Hard to imagine that thought ever forming in the first place had it been the big one.

“I’m struggling myself,” said one ex-player. “All the ones I remember are away from home. The ones in the RDS were all expected wins and nothing too memorable.”

This touches on an important point. Very few teams possess a European pedigree to compare with Munster’s and yet there is always a sense of the underdog and the chip on the shoulder at the heart of the southern province. Not least when they chased that long-elusive first title.

Ulster relished the ‘Fortress Ravenhill’ moniker for years and have enjoyed long unbeaten stretches at the Kingspan since the redevelopment and yet there remains something special, intangible, to every evening when an English or French side comes up short in Belfast.

And every win Connacht secure at the Sportsground prompts elation. For Leinster, billed alongside the best England and France have to offer on an annual basis, a home win is just a baseline regardless of opposition, or circumstance.

The RDS as a venue has plenty going for it. Yes, it’s badly in need of a facelift but it boasts stands on all four sides with clear views, a glorious playing surface, and a location that most club CEOs can only dream about.

All that and a regular army of supporters. Johnny Sexton, in his autobiography, admitted that he once had to remind himself that the prospect of 17,000 fans turning up for a regular league game against the Dragons was not something to be taken for granted.

“The place has a unique atmosphere,” he wrote, “very old-world with all the stables and the picket fences, and also very family-oriented — there are always loads of kids waiting for autographs outside the dressing room after a game.

“The players’ families are looked after, also. Following every game there is food and drink put on in one of the function rooms and that was pushed by Leo and Jennings following their time at Leicester where this family vibe was pushed.”

That bonhomie was embellished when Joe Schmidt introduced the rule that even off-duty players should show their face at the post-match function to break bread with opponents.
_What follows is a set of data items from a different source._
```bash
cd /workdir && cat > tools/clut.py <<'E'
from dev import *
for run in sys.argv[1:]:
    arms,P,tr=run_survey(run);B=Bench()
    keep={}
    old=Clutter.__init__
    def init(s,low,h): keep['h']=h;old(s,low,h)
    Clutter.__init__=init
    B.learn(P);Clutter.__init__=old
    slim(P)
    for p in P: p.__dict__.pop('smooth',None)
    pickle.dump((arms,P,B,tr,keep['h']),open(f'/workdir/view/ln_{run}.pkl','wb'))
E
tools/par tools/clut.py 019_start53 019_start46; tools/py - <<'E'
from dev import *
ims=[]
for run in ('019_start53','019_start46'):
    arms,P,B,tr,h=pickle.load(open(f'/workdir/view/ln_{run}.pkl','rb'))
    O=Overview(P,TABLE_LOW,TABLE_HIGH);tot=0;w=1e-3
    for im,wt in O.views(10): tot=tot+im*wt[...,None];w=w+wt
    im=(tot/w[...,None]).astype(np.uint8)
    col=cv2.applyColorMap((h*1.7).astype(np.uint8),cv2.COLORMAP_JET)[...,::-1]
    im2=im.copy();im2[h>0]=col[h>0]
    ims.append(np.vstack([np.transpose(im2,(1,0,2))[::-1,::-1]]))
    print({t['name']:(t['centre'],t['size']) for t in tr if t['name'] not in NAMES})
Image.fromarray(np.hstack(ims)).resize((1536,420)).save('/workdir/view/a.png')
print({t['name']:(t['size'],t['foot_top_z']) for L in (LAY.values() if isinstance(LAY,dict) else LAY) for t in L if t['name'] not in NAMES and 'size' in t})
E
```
After hammering most of them on the field, of course.

That the RDS doesn’t carry the same reputation in strictly European terms as Thomond, Stade Marcel Michelin, or Welford Road owes more again to the fact that it has been shuttered voluntarily so often by the province itself.

The European Cup was almost a decade old before Leinster started playing there and only a handful of seasons after the permanent switch was made from Donnybrook before the new Aviva opened its doors and the province started letting themselves in.

Since 2010, they have played 23 European games at the RDS and 20 at the bigger house. They’re not alone in moving address — Toulouse do the same between Stade Ernest-Wallon and Le Stadium — but they reach for different keys far more than most.

Leinster’s record at the smaller ground is sensational. They have lost there just once in a dozen years, against a quartet of defeats down Lansdowne Road, although you could argue the toss about the quality of the opponents faced at the respective venues.

Ultimately, the RDS has never had the chance to burn itself into the European psyche for a variety of reasons. The visit this weekend of a Montpellier team weakened by Covid and, you suspect, a staff keeping more powder dry for domestic matters, won’t change that.